While OpenAI and Microsoft sort out who will be on whose payroll, the iris-scanning biometric project Worldcoin—founded by Sam Altman—remains silent. And its WLD token, which it launched six months ago, is down 11%, according to CoinGecko.
At the time of writing, WLD is trading at $2.22 per token. The price has fluctuated since Altman left OpenAI on Friday, falling as low as $1.84 on Saturday and rising to $2.65 in the past 24 hours.
Worldcoin did not immediately respond to a request for comment from Decrypt.
Although Worldcoin has not yet directly commented on OpenAI’s leadership changes, it reiterated saturday creed in a post on Twitter, accompanied by a video of its founders. “Here comes the biggest technology, economic and productivity boom since the internet,” the company tweeted. “Back to building a more human internet and a more flexible global economy in the age of AI,” it later added – its only comments since the drama began.
The biometric cryptocurrency project was developed by San Francisco- and Berlin-based Tools for Humanity. It was founded in 2019 by Altman, Max Novendstern, and Alex Blania. Worldcoin made a big splash when it debuted—not just for this Dark Glass-esque, eye-ball scanning tech, but for the backing it received from venture capital firm Andreessen Horowitz. The project raised $115 million in May.

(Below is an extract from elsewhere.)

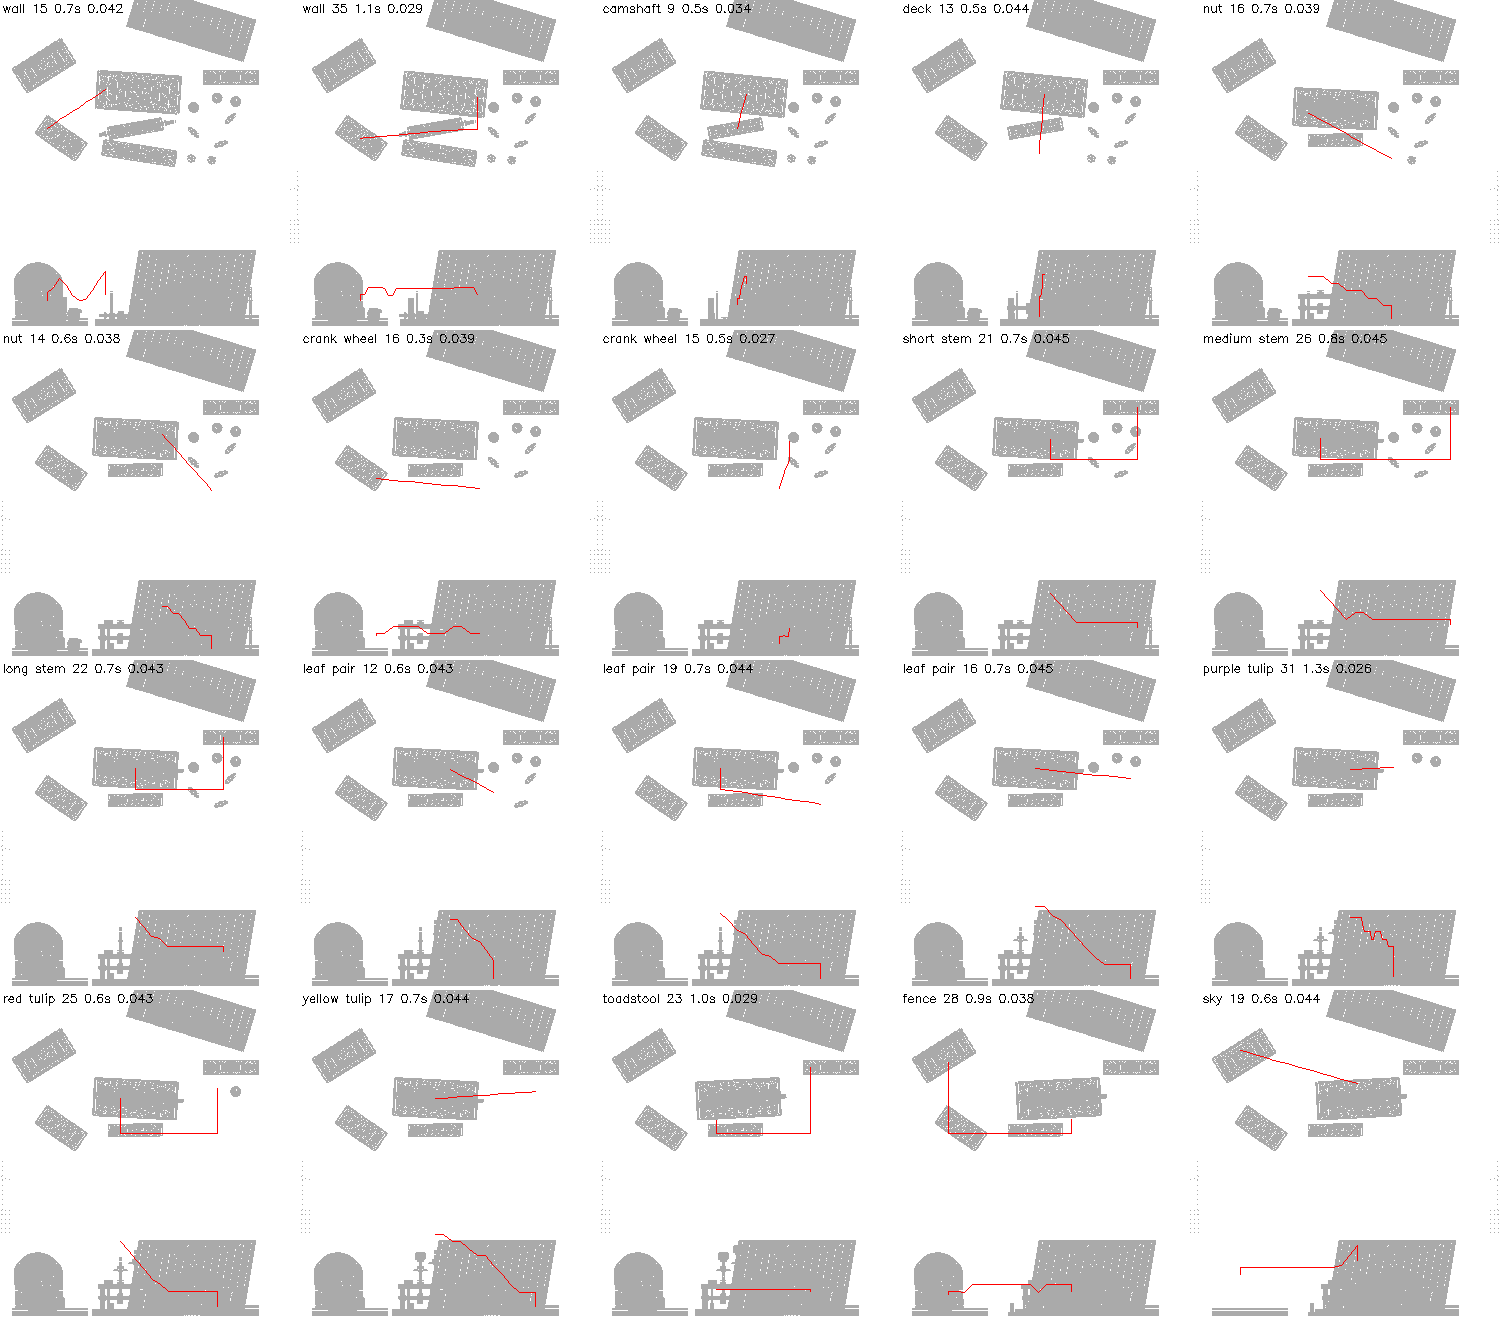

In its own words, Worldcoin sets out to create a biometric database that can distinguish between humans and AI and potentially provide a path to AI-funded universal basic income (UBI). The WLD distribution allocates 75% of the 10 billion tokens to its community—people who allow the project to scan their irises. The initial development team will receive 9.5%, Tools for Humanity investors will receive 13.5%, and 2% will serve as a reserve.
Worldcoin launched on July 24, 2023, with a user base of two million from its beta stage. The project’s goal is to expand its “orbing” operations to 35 cities across 20 countries, which include qualified Worldcoin Operators using Orb to sign up individuals, who in turn will receive WLD tokens as a reward.
But not everyone is so optimistic about Worldcoin’s ambitions.
Kenya suspended its enrollment due to security, privacy, and financial concerns. Although Kenya is the only country that has outright banned Worldcoin from operating, the project has also faced scrutiny from the UK, Germany, and France.
The token supply is intended to remain locked at 10 billion for the first 15 years, after which the project plans to vote on an annual inflation rate that will maintain the protocol. But it’s still unclear how Altman’s ouster from OpenAI and the new gig at Microsoft will affect his side project.